Serenade No. 1 likewise evolved—from a nonet for winds and strings, written at the Detmold in 1858, but recast for chamber orchestra during the next year (both versions have been lost, or were destroyed by the composer). He gave this material its final and surviving form in 1859, adding two more movements to the original four before publishing it in 1860 as his first orchestral work. Odd as it may seem today, both this and a second Serenade in A, Op. 16, written in 1860 (without violins, only lower strings, winds, and brass) were considered avant-garde, on the cutting edge of modernism!
Posthumous analysts have enumerated the influences of Haydn, Mozart, Schubert, Beethoven—even Schumann—in this sweetly bucolic work. But its uniquely Brahmsian sound, even early on, renders derivation hypotheses irrelevant. Among German-speaking composers of the nineteenth century, only the teenage Mendelssohn and 20-year-old Mahler revealed comparably distinctive voices early on.
Although Brahms employed sonata-form in the opening Allegro molto and the Adagio third movements of the Serenade No. 1, it is basically a dance work. The jaunty, dotted main subject sets a mood that recurs several times before its apotheosis in a rondo-finale, one that virtually cries out for choreography.

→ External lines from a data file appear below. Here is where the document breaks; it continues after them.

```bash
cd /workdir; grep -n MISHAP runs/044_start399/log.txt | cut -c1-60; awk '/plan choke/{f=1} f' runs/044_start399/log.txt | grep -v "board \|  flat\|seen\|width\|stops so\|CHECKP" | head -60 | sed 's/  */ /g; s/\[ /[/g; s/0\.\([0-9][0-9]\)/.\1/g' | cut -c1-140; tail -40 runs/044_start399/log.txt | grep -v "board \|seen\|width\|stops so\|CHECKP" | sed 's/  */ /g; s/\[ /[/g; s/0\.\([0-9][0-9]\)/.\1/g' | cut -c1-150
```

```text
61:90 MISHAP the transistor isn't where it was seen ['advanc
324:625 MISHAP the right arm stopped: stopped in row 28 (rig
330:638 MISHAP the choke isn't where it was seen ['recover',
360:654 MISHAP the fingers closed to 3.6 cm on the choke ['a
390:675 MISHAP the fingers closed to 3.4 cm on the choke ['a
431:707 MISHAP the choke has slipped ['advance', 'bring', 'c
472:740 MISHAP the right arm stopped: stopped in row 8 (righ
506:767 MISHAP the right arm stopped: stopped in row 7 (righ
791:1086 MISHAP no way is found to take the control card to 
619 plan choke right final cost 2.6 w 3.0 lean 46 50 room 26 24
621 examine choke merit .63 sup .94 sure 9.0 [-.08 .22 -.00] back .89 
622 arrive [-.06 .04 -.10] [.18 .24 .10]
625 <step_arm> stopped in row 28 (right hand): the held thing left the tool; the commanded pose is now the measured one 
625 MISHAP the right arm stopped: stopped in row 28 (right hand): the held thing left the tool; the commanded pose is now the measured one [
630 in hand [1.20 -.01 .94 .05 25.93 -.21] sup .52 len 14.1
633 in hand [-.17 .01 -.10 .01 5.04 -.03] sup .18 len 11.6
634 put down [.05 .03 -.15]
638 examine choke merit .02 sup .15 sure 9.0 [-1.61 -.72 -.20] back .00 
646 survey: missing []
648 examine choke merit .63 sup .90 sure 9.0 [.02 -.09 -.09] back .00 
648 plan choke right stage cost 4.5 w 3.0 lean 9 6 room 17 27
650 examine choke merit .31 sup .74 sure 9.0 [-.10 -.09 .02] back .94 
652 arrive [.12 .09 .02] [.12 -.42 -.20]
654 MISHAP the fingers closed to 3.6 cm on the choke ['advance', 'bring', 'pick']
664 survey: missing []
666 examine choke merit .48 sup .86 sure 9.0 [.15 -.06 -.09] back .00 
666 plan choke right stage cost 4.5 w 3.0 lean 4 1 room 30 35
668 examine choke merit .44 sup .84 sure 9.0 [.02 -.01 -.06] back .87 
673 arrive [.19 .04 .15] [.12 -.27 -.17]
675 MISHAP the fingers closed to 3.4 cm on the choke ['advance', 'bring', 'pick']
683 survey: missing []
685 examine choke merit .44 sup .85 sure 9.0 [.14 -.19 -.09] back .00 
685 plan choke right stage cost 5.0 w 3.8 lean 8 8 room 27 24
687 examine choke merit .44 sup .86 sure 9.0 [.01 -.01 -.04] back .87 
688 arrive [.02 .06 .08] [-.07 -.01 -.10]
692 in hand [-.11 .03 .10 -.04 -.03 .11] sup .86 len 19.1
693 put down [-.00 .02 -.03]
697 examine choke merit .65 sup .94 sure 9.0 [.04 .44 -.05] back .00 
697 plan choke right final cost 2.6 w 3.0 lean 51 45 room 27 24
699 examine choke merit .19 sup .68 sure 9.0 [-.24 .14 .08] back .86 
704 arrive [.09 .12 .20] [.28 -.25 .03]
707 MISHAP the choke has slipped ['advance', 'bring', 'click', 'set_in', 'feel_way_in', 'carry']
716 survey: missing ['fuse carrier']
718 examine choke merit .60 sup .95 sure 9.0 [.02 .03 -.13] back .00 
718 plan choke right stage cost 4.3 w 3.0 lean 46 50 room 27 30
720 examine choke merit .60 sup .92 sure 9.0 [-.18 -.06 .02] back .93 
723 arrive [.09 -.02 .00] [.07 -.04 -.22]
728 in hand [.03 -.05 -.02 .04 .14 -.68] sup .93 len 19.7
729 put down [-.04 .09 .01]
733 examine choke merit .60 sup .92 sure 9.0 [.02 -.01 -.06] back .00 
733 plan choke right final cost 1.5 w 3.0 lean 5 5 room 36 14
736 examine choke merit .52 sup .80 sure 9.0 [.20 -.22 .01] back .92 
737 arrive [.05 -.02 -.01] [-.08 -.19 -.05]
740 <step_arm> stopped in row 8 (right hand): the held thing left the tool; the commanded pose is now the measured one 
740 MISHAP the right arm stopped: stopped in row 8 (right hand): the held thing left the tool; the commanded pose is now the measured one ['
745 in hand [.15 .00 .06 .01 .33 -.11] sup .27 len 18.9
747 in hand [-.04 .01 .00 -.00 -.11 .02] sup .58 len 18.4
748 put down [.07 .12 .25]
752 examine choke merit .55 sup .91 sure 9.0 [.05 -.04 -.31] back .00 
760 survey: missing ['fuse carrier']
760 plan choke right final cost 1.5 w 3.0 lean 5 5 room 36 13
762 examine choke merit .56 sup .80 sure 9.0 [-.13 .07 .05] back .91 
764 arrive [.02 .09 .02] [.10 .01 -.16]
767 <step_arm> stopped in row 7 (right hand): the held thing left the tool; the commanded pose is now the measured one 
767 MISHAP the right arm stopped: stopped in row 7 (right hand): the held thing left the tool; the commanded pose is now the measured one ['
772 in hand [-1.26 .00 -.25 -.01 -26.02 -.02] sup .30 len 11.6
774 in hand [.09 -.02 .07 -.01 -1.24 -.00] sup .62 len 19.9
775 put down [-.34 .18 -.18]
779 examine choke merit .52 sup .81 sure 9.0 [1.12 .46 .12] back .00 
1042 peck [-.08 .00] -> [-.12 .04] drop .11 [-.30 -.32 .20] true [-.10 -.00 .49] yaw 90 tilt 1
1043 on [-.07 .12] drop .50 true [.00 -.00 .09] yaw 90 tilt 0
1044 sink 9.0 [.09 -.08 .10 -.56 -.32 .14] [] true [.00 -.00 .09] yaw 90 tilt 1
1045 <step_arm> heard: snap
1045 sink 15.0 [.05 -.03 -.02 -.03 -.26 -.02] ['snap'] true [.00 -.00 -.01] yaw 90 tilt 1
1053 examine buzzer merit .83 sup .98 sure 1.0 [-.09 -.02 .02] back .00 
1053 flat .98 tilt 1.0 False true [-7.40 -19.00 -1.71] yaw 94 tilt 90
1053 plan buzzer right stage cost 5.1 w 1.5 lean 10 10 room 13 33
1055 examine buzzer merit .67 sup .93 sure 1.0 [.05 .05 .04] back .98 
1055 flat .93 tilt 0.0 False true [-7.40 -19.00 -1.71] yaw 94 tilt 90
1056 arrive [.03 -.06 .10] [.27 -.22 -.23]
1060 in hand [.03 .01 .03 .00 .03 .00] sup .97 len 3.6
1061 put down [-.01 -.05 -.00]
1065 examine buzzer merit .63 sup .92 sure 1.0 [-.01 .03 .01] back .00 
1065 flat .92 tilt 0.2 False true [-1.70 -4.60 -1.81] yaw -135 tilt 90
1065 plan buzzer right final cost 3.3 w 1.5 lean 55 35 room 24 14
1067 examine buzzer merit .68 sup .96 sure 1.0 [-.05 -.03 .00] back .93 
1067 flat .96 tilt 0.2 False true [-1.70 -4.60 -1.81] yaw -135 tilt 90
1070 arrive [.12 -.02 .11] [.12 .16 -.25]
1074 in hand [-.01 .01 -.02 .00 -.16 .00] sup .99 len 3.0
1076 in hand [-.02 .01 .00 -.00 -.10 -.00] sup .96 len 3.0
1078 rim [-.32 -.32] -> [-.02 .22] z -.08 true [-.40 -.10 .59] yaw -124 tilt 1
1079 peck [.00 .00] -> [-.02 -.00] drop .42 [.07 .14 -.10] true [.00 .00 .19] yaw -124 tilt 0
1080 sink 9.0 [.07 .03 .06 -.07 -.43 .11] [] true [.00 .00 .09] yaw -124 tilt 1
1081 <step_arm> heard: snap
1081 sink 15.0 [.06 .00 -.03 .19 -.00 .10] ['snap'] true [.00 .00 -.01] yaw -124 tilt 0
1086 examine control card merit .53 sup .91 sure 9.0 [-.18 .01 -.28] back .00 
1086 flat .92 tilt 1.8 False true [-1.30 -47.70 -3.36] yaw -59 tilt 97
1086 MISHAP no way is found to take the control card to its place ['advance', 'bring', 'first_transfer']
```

In between, we find plenty of diversions and surprises. Both the second and the fifth movements are scherzos. The first of them is marked Allegro non troppo (that modifying "not-too-much" remained a Brahmsian caution throughout his lifetime). Song sections are cast dramatically in D minor, but the slightly-faster trio inhabits sun-dappled B flat major.
The third movement, Adagio non troppo, is the work's emotional fulcrum; this too is in B flat major. A full-blown development section does not cramp or curb the movement's soaring melodism.
A minuet within a minuet follows—the first one in G major, the second one in G minor with an espressivo, legato theme played the violins over plucked violas. The second scherzo comes next, an unqualified Allegro in D major, with a rio in C. The shortest movement in the piece, it pays overt homage to Beethoven.
The concluding rondo in 2/4 time is another unmodified Allegro in D major. Clarinets and bassoons an octave apart, playing in thirds, announce the principal subject. While concert-hall decorum forbids our dancing in the aisles, there's really no way to keep one's feet from tapping in time with the music.